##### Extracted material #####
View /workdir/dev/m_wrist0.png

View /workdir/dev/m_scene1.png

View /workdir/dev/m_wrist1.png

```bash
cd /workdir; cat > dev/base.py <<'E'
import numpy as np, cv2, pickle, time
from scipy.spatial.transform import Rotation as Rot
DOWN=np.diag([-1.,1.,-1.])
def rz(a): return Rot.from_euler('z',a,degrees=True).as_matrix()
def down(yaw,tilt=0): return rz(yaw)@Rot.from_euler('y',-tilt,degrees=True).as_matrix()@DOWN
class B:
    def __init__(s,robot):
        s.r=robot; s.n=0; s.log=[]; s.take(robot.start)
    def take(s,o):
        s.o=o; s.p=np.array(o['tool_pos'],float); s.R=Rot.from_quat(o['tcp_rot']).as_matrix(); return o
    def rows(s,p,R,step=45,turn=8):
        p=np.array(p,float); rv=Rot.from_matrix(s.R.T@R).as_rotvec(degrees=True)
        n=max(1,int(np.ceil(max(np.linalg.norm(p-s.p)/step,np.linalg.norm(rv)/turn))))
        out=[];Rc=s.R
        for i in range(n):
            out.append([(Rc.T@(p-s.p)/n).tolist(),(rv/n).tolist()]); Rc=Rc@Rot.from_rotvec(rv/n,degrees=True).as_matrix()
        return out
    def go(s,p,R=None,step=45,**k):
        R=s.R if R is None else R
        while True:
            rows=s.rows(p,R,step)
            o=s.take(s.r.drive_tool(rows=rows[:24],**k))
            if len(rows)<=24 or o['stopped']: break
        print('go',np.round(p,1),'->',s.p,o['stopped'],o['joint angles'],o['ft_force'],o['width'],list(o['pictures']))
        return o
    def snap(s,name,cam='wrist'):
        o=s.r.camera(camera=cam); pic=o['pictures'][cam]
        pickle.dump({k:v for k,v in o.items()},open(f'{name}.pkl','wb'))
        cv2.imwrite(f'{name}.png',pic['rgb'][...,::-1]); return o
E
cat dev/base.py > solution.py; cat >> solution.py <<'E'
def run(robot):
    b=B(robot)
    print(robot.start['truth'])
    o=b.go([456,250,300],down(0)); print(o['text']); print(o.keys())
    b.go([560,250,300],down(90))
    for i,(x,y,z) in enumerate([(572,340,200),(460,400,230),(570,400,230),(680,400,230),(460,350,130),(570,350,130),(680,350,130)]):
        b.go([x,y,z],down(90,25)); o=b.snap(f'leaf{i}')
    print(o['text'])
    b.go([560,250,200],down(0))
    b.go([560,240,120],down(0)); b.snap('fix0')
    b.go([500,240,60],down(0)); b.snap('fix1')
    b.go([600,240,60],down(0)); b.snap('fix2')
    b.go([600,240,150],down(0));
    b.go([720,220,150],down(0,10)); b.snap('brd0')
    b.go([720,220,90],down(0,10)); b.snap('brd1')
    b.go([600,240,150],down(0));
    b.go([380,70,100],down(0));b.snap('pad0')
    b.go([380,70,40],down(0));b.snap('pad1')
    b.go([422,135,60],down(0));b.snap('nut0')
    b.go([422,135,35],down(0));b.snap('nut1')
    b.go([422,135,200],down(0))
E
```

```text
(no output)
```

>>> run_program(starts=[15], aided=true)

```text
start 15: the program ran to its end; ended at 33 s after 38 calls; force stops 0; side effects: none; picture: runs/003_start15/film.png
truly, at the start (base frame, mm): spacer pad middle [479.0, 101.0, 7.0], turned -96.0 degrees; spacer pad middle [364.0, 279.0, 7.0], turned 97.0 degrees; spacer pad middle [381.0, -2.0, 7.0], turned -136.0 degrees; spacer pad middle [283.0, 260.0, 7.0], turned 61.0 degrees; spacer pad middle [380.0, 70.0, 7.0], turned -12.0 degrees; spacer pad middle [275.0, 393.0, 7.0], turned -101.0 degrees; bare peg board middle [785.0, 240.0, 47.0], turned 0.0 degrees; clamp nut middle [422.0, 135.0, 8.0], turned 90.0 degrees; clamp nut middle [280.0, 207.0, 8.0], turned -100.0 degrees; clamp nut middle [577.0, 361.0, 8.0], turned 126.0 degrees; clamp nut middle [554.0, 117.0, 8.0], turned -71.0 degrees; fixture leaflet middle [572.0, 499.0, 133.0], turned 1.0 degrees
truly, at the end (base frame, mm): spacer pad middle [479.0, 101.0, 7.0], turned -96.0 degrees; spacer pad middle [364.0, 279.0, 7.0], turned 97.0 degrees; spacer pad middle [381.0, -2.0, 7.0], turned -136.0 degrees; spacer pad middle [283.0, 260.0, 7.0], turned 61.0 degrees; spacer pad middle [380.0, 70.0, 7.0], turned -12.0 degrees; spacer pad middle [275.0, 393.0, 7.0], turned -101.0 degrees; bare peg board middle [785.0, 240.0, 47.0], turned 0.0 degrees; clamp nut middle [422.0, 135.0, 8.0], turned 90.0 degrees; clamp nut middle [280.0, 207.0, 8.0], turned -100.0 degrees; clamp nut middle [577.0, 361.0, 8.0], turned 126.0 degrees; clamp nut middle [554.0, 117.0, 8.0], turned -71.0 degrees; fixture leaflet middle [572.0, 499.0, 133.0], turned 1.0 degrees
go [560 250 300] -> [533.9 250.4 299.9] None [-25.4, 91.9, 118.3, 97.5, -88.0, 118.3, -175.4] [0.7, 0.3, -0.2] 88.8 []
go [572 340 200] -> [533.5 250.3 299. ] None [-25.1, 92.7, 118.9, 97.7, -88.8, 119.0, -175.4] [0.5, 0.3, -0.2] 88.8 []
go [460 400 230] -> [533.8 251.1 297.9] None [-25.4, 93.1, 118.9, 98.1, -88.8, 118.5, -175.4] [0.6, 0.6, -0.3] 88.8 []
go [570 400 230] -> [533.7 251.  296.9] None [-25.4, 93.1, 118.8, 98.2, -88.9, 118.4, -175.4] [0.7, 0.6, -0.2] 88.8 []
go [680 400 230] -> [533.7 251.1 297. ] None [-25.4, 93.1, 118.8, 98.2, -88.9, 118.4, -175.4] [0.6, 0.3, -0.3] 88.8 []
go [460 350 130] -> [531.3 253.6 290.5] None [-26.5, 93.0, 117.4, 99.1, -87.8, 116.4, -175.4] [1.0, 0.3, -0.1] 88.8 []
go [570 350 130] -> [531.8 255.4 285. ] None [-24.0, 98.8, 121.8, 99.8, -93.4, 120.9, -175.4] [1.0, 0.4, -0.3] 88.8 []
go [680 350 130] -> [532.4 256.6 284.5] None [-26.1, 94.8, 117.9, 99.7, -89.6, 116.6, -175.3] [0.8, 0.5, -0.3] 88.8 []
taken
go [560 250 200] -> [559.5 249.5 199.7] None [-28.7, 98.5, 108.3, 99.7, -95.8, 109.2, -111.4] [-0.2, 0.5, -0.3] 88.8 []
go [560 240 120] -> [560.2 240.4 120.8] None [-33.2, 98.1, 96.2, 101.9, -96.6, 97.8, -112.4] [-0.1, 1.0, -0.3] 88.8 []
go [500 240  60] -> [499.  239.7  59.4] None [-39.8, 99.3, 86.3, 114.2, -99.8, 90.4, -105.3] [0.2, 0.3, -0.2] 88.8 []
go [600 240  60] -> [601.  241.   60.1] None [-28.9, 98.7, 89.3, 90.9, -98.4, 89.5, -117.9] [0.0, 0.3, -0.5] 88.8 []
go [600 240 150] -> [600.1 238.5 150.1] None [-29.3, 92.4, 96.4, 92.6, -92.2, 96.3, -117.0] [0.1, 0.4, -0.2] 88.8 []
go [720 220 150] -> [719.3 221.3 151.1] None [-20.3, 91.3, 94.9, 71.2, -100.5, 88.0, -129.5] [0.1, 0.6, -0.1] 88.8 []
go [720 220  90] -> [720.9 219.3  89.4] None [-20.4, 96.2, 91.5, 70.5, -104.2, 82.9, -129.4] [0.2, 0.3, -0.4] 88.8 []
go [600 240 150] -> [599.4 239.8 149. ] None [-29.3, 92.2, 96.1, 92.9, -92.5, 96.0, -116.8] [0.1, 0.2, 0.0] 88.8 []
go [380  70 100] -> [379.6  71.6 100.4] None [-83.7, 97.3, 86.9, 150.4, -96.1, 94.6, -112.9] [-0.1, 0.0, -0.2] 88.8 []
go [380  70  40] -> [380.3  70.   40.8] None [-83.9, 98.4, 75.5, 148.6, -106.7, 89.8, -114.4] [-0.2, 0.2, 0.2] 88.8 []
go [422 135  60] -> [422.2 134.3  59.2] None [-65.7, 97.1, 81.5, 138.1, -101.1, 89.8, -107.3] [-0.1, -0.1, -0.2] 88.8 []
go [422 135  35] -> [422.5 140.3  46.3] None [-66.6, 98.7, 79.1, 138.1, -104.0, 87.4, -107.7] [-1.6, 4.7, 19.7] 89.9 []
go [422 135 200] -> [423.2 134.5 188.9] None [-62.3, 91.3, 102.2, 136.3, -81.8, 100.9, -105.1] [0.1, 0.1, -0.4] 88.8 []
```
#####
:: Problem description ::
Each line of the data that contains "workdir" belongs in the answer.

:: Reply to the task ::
View /workdir/dev/m_wrist0.png
View /workdir/dev/m_scene1.png
View /workdir/dev/m_wrist1.png
cd /workdir; cat > dev/base.py <<'E'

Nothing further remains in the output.